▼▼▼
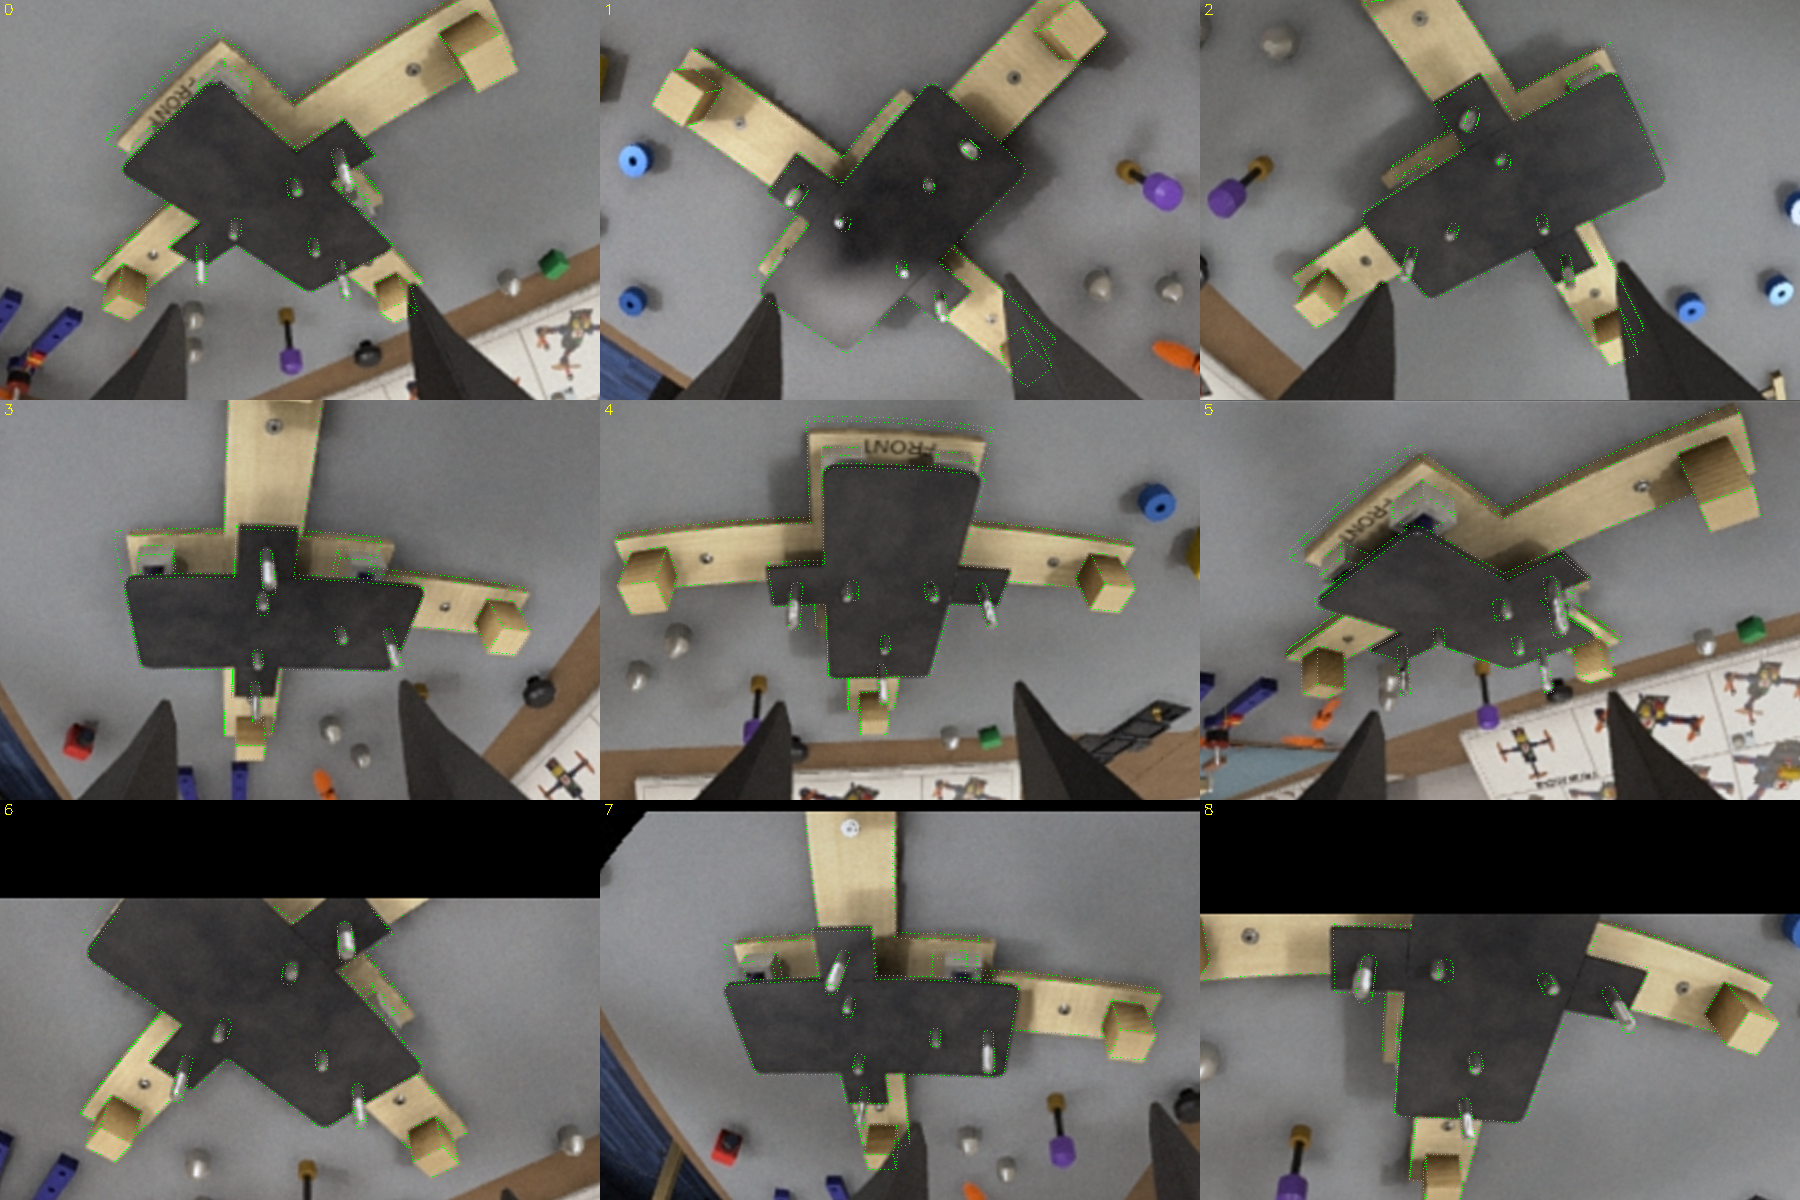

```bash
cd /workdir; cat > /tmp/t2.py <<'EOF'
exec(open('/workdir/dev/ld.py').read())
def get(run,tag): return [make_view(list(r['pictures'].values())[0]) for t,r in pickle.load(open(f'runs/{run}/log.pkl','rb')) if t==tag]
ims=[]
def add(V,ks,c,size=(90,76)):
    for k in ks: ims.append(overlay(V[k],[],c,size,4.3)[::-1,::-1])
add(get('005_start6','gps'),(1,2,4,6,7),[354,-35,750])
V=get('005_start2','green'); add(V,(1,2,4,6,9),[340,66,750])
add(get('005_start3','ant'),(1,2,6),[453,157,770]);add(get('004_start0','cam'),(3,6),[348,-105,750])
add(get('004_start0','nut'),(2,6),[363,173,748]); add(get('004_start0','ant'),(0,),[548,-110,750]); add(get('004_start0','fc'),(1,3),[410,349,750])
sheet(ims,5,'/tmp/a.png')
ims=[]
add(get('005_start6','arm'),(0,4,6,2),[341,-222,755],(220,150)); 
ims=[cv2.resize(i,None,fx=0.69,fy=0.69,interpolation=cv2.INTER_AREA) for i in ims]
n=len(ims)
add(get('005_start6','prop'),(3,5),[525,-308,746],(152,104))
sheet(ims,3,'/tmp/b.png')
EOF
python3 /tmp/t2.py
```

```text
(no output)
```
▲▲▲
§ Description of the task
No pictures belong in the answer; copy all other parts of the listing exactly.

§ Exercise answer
```bash
cd /workdir; cat > /tmp/t2.py <<'EOF'
exec(open('/workdir/dev/ld.py').read())
def get(run,tag): return [make_view(list(r['pictures'].values())[0]) for t,r in pickle.load(open(f'runs/{run}/log.pkl','rb')) if t==tag]
ims=[]
def add(V,ks,c,size=(90,76)):
    for k in ks: ims.append(overlay(V[k],[],c,size,4.3)[::-1,::-1])
add(get('005_start6','gps'),(1,2,4,6,7),[354,-35,750])
V=get('005_start2','green'); add(V,(1,2,4,6,9),[340,66,750])
add(get('005_start3','ant'),(1,2,6),[453,157,770]);add(get('004_start0','cam'),(3,6),[348,-105,750])
add(get('004_start0','nut'),(2,6),[363,173,748]); add(get('004_start0','ant'),(0,),[548,-110,750]); add(get('004_start0','fc'),(1,3),[410,349,750])
sheet(ims,5,'/tmp/a.png')
ims=[]
add(get('005_start6','arm'),(0,4,6,2),[341,-222,755],(220,150)); 
ims=[cv2.resize(i,None,fx=0.69,fy=0.69,interpolation=cv2.INTER_AREA) for i in ims]
n=len(ims)
add(get('005_start6','prop'),(3,5),[525,-308,746],(152,104))
sheet(ims,3,'/tmp/b.png')
EOF
python3 /tmp/t2.py
```

```text
(no output)
```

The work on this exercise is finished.